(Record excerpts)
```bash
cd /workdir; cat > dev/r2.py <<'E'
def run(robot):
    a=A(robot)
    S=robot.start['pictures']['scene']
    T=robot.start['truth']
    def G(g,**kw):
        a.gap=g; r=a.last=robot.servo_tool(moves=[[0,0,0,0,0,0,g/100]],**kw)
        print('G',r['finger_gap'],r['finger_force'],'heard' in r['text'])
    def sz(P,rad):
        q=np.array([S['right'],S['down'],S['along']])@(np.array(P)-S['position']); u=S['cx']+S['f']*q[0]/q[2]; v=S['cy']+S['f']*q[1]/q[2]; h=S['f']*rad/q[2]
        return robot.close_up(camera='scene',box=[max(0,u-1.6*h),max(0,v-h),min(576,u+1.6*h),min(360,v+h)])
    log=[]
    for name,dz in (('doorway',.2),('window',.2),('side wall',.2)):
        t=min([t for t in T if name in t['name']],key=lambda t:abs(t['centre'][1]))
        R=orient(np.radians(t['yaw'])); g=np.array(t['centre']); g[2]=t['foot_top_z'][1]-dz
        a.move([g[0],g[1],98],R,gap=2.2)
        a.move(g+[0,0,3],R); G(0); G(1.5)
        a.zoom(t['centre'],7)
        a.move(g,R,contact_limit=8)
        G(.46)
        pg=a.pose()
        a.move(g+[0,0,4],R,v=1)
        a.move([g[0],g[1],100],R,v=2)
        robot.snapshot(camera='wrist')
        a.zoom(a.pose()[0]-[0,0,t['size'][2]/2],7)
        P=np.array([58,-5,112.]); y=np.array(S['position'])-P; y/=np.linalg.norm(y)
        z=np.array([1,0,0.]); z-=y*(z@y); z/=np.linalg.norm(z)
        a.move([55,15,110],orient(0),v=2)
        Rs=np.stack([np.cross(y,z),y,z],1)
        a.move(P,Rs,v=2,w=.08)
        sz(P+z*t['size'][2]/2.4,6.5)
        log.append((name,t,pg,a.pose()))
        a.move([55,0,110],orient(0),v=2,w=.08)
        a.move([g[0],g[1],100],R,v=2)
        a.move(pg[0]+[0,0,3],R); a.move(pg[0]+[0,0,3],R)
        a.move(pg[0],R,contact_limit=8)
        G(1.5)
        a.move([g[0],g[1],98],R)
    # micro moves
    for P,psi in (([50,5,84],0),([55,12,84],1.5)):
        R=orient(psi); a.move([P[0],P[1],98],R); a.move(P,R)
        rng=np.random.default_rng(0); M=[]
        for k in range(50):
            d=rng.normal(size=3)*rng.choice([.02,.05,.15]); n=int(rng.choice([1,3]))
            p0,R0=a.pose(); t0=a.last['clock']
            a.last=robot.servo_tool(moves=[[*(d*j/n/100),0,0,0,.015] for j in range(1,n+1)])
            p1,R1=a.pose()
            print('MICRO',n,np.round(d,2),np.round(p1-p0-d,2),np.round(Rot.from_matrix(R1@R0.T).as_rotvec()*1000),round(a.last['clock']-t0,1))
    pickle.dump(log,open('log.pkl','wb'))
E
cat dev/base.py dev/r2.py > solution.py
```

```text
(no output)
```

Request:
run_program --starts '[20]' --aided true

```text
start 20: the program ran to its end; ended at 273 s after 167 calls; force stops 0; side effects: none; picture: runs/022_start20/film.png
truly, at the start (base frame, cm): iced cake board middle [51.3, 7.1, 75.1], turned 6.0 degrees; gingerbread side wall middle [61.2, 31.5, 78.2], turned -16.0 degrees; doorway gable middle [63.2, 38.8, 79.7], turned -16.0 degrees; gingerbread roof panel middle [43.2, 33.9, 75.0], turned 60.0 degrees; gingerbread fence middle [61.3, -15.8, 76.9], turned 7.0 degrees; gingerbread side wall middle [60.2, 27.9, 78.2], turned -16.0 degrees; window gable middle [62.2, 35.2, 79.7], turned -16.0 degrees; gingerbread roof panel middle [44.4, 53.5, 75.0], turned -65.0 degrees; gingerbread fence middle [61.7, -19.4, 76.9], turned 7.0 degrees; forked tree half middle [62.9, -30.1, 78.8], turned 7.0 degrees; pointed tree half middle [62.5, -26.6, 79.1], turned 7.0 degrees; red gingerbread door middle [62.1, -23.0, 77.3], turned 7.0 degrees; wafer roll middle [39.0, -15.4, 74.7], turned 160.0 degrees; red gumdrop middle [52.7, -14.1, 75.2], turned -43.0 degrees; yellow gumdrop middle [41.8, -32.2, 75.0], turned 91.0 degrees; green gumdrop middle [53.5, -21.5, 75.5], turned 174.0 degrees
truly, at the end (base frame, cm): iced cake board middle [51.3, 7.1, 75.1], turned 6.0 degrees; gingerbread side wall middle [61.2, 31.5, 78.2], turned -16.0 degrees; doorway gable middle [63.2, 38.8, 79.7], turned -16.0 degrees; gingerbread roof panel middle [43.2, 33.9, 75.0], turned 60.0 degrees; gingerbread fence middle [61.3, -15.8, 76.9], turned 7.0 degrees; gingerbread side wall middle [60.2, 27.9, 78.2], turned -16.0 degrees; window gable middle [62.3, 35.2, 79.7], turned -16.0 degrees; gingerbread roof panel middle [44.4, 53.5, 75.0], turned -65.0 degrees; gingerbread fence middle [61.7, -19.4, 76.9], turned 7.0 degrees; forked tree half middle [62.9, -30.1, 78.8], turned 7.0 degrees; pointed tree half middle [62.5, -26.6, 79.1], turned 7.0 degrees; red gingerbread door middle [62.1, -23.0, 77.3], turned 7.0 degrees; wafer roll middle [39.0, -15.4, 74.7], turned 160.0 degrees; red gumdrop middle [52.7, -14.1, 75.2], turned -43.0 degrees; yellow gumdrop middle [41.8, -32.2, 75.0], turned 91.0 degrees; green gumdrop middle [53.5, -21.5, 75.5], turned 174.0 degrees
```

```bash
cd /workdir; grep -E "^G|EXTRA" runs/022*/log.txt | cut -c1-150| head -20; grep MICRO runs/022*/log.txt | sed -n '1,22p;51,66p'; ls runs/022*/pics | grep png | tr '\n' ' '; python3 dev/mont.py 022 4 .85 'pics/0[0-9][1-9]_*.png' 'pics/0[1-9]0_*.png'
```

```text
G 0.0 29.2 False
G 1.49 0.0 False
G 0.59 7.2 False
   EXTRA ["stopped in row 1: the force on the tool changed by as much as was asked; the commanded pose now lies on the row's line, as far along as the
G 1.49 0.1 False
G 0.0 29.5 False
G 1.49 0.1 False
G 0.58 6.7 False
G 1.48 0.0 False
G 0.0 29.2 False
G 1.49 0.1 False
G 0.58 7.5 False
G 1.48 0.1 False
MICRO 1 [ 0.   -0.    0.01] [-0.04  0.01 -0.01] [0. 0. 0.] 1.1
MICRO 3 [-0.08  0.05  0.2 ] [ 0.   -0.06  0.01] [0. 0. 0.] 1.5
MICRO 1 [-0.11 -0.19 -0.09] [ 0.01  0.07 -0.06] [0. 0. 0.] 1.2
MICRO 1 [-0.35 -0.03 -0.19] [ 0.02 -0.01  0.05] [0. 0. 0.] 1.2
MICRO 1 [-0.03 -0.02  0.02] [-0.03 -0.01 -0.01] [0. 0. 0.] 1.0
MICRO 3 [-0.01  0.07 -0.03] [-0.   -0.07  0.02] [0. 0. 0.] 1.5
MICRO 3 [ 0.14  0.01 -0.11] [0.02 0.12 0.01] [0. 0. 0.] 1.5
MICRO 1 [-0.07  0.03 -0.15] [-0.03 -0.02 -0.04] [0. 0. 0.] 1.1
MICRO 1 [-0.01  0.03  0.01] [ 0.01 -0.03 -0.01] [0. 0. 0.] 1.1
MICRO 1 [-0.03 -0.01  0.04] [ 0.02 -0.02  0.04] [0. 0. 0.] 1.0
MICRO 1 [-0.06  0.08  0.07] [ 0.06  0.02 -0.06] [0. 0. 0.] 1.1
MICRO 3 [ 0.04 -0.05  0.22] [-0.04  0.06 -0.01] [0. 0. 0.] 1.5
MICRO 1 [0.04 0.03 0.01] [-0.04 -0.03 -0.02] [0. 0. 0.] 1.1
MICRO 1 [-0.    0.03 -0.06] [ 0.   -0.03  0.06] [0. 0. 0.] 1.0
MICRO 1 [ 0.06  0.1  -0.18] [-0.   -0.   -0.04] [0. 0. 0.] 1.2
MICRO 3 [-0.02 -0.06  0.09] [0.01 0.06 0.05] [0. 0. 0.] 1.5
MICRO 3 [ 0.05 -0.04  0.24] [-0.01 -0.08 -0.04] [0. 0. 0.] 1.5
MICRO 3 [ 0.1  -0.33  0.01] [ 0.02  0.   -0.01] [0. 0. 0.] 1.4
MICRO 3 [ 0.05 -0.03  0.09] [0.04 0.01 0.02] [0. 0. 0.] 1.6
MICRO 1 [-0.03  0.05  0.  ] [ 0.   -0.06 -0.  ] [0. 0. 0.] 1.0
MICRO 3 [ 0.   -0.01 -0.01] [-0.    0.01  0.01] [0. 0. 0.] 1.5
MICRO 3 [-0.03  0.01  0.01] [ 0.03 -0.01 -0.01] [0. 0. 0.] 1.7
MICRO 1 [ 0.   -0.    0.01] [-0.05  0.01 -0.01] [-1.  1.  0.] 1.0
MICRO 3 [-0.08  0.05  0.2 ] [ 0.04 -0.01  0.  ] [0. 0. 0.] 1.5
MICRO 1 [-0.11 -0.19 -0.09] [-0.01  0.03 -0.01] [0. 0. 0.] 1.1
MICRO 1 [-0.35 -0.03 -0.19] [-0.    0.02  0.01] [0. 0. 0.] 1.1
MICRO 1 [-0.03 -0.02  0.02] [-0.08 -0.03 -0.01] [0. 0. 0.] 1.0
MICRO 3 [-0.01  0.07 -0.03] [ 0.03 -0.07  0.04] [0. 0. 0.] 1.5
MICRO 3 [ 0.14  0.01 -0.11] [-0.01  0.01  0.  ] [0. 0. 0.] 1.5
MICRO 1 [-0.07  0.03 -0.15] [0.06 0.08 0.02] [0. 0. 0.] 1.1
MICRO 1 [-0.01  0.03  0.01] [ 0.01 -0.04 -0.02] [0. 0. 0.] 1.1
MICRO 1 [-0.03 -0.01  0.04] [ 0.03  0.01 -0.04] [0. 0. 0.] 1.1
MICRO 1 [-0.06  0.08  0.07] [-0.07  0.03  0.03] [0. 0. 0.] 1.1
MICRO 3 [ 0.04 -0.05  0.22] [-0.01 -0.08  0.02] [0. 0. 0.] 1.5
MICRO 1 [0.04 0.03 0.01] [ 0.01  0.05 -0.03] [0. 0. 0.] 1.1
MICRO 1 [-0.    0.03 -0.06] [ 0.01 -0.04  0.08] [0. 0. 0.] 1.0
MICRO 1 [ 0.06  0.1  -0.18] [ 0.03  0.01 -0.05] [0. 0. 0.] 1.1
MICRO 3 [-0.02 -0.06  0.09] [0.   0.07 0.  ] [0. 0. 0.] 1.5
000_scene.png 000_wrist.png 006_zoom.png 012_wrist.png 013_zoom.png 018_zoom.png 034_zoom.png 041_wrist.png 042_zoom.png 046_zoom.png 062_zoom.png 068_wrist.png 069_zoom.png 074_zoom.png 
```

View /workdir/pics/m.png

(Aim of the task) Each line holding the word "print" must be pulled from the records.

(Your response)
        print('G',r['finger_gap'],r['finger_force'],'heard' in r['text'])
            print('MICRO',n,np.round(d,2),np.round(p1-p0-d,2),np.round(Rot.from_matrix(R1@R0.T).as_rotvec()*1000),round(a.last['clock']-t0,1))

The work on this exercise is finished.